Nestes exames (ano 2013/2014) há demasiadas perguntas para adultos pequenos. Todos os pedagogos sabem que um exame que se apresenta a uma criança não deverá "ter rasteiras", para ver se caem (vide só a título de exemplo a pergunta inaugural do exame de 4.º ano de 2014), porque estas rasteiras tão elaboradas estão completamente desfasadas da capacidade de leitura de segundas intenções de uma criança de 9/10 anos (as tais sinapses...).

Da mesma forma, a capacidade de concentração de crianças desta idade não é como a dos adultos, e não é um lanchinho de 15 minutos com um leitinho com chocolate pelo meio que basta para colmatar a diferença. Quando ao fim de 95 minutos de prova (com intervalinho em que não se podem mexer muito) se propõe a um menino (de novo a prova de português de 4.º ano de 2014) que crie um texto com um enunciado em que as palavras sol e girassol se entrecruzam nas linhas e se enredam... estaremos a testar a capacidade literária do menino ou a atenção? Quantos trocarão sol com girassol? Valerá a pena testar a atenção nestas circunstâncias? Não haveria outro elemento natural disponível para o diálogo que evitasse a confusão natural? (Assim lá caíram mais alguns na rasteira...)

São também requisitos essenciais para o crescimento e aprendizagem a segurança das crianças, a capacidade de olhar, escutar e estar calmo, ao mesmo tempo que (se) mantém (nelas) o interesse e a empatia pelo mundo que as rodeia (Brazelton, Greenspan, 2003).

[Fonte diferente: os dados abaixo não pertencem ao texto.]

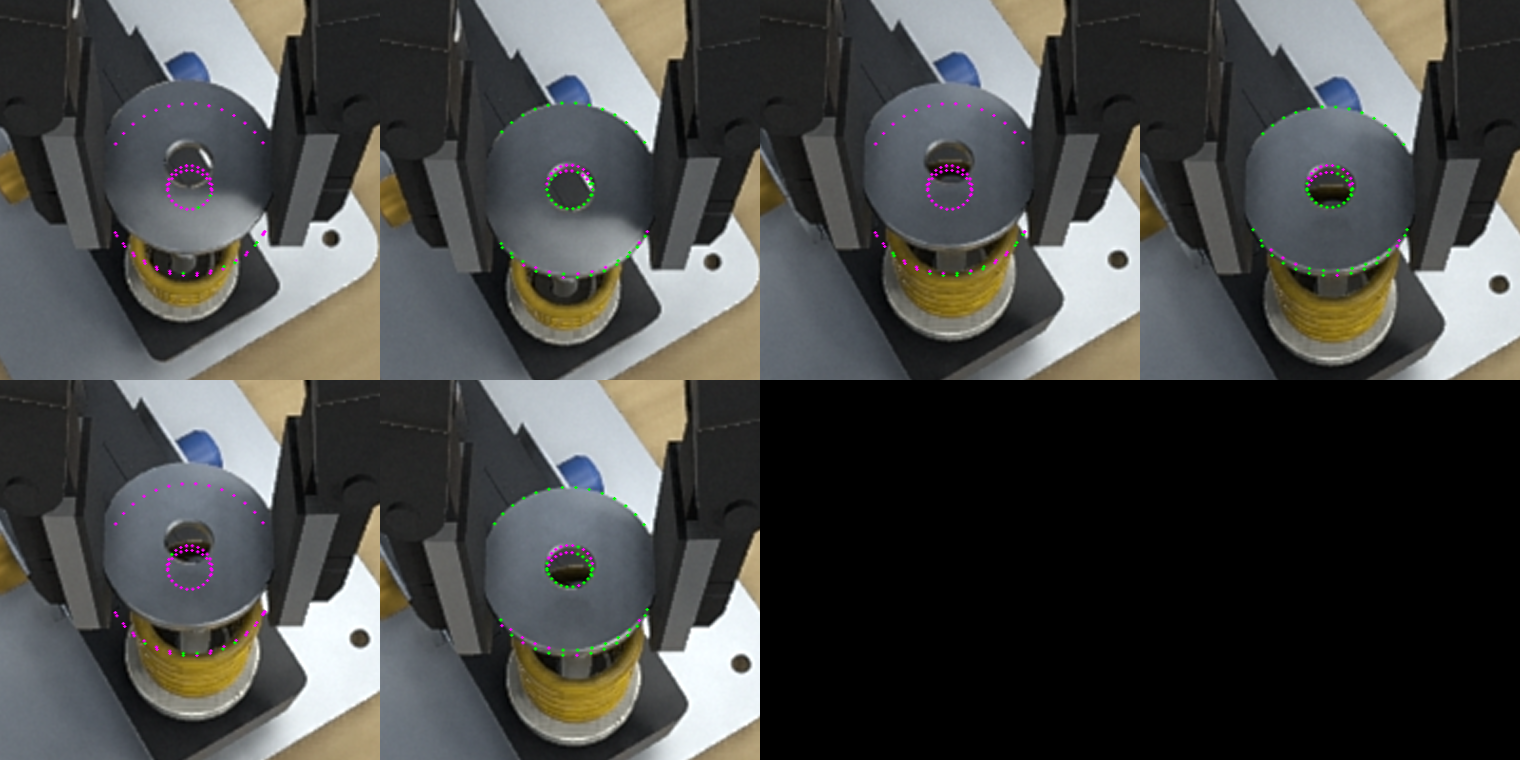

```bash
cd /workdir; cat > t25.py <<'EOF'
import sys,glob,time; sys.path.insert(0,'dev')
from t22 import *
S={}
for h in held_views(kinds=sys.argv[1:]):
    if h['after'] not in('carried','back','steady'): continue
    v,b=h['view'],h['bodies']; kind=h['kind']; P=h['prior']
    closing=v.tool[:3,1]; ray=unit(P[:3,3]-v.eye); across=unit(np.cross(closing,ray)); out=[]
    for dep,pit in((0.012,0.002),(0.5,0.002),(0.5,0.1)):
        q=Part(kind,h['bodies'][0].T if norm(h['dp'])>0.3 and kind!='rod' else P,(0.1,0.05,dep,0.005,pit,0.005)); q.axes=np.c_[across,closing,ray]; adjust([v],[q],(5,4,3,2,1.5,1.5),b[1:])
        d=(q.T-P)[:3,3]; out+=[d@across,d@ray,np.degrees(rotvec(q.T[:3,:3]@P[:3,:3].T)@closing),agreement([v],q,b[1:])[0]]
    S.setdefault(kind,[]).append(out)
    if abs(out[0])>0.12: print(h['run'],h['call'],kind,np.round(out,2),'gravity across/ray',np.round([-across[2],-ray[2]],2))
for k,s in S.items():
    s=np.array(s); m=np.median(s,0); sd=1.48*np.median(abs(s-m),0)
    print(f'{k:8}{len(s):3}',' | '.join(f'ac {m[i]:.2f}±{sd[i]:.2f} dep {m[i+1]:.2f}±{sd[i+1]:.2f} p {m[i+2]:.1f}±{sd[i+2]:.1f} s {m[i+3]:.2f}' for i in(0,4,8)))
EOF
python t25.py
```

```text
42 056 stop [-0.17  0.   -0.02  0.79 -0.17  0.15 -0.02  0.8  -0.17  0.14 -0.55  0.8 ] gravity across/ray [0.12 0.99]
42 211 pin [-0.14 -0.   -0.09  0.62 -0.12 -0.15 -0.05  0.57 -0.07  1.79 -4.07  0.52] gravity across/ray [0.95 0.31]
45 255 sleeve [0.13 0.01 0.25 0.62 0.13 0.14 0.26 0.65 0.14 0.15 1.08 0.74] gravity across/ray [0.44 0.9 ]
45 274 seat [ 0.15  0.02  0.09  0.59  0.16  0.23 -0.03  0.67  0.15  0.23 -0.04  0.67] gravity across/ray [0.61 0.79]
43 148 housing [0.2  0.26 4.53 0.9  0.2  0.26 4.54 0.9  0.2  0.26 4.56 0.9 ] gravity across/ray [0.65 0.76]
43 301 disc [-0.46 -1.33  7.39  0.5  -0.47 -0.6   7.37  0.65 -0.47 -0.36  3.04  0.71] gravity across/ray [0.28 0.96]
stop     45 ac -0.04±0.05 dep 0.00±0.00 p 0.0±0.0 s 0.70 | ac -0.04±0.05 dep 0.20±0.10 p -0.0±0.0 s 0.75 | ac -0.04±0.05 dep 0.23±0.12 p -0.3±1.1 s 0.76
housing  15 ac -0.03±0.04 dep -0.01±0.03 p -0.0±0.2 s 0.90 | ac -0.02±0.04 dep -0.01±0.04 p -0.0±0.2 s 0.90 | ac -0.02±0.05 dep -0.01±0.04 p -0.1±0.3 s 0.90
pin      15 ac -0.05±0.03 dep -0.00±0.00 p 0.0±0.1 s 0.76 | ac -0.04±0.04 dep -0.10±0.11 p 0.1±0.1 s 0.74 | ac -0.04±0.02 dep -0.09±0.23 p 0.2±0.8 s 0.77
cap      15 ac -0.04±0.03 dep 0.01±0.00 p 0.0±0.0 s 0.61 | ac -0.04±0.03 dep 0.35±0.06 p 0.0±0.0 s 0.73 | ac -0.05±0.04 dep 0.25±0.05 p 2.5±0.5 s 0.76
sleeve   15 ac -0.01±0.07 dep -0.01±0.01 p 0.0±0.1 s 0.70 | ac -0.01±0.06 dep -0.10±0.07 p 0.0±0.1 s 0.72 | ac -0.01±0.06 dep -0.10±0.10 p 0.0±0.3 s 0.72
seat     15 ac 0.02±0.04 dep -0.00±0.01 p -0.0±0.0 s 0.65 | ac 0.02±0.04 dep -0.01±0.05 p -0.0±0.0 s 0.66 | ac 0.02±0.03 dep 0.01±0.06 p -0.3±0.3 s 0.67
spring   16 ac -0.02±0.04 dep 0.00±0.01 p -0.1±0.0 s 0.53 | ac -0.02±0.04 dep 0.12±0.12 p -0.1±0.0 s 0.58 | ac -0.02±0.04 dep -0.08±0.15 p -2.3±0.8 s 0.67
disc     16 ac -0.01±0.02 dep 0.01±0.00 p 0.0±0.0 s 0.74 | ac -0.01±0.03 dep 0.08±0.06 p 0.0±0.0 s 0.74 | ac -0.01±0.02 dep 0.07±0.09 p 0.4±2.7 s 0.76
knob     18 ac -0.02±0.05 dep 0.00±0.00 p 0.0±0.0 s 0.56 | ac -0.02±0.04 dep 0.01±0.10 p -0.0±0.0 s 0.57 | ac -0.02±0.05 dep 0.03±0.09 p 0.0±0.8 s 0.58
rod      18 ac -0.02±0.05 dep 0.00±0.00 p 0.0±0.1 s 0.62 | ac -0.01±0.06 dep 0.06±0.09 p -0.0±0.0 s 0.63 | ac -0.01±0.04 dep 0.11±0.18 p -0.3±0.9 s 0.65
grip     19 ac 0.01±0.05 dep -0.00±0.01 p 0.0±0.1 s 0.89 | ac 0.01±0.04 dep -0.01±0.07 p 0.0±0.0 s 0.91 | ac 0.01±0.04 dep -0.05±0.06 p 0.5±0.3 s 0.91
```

Estes são também, naturalmente, os requisitos para a aferição de conhecimentos. Também aqui assistimos a uma enorme confusão nas regras impostas. Crianças tão pequeninas deslocadas em autocarros, desgarradas do seu meio onde aprenderam durante quatro anos, afastadas dos seus professores, despendendo uma enorme energia na adaptação a espaços novos, vazios, onde têm de entrar apenas com duas canetas de tinta preta. O que avaliamos? A resistência? A capacidade de sobrevivência num bootcamp? Virão estas capacidades enormes de adaptação à adversidade (e aliás só testadas no nosso país) ponderadas nos critérios de pontuação da prova? Ou talvez seja apenas um sofrimento inútil.

Creio que será difícil encontrar um único autor conceituado em qualquer área científica ligada ao desenvolvimento infantil que defenda esta prática que se impôs do nada.

Tenhamos a coragem de exigir que se regresse ao que é sensato. Bem sabemos que "O segredo do homem é a própria infância" (João dos Santos, 1981).